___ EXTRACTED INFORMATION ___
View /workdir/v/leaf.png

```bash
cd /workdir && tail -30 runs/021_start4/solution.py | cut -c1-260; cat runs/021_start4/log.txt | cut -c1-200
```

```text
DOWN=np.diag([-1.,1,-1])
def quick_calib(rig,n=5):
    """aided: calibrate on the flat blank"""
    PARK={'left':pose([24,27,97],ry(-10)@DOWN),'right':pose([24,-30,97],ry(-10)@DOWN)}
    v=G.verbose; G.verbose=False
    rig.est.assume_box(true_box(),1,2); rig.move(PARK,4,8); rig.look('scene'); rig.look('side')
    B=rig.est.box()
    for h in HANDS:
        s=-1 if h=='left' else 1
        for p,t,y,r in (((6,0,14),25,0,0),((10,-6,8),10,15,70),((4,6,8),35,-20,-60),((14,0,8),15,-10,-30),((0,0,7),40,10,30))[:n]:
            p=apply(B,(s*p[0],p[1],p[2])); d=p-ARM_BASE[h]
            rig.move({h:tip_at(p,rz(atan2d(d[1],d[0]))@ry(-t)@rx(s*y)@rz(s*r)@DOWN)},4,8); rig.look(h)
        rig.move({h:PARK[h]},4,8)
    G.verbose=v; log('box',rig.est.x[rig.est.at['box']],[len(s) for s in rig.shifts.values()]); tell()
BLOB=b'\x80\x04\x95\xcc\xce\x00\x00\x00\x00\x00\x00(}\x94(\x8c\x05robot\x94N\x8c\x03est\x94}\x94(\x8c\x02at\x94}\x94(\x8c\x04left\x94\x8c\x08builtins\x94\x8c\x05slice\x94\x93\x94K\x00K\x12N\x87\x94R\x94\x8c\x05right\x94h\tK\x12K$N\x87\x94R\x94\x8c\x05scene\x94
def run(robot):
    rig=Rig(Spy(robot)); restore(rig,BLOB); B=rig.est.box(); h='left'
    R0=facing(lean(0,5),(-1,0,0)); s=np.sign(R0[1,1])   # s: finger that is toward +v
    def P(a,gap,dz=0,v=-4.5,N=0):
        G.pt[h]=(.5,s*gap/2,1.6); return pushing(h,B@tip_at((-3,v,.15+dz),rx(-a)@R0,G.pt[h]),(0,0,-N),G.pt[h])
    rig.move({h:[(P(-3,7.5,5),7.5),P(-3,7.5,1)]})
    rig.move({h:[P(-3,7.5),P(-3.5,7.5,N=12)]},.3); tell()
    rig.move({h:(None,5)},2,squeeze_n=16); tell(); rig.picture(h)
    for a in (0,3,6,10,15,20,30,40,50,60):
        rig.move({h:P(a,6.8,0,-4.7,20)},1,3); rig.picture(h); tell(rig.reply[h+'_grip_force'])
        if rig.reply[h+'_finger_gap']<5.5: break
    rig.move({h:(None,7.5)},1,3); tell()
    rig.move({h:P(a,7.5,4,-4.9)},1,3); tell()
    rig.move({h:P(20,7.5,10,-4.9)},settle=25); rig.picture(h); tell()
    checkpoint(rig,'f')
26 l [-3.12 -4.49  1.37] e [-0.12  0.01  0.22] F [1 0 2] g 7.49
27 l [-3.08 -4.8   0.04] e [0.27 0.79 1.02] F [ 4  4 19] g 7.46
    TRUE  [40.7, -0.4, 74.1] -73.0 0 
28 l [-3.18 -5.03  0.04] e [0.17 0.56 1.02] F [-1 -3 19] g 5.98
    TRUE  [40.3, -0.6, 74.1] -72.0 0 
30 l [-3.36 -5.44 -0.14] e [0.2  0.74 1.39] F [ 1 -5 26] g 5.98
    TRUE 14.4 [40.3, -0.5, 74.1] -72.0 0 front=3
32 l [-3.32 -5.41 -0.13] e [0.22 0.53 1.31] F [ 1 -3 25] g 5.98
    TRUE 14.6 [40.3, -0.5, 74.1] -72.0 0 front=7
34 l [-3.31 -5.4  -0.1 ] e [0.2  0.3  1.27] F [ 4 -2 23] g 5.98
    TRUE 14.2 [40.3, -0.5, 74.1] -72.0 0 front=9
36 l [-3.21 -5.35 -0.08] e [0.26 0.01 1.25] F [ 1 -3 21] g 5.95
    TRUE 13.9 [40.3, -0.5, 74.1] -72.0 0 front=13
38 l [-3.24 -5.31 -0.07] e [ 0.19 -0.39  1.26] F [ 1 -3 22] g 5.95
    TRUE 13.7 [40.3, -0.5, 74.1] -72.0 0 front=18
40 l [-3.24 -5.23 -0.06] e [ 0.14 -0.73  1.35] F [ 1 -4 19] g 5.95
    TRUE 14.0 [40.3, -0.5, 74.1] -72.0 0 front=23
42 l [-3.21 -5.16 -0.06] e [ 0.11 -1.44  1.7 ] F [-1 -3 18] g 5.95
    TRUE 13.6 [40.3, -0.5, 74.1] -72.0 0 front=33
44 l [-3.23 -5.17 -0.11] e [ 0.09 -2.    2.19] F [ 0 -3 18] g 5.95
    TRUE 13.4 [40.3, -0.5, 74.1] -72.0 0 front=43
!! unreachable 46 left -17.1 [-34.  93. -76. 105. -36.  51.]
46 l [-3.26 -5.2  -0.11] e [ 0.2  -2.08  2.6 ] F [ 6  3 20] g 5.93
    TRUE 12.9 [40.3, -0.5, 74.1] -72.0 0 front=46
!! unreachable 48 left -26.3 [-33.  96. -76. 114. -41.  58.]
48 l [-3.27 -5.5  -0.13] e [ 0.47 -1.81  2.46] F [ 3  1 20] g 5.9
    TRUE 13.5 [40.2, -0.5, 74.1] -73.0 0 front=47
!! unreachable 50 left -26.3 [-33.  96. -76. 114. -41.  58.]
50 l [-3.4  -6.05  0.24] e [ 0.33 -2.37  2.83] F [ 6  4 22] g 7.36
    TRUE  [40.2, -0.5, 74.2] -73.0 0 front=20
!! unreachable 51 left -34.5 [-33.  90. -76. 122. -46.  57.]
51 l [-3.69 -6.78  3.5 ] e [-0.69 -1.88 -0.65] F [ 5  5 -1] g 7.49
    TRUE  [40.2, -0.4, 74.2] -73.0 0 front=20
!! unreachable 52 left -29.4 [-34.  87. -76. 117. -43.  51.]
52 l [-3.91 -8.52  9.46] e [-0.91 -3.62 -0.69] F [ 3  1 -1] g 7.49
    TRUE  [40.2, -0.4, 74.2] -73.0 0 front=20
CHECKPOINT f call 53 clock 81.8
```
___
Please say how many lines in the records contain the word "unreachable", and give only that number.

5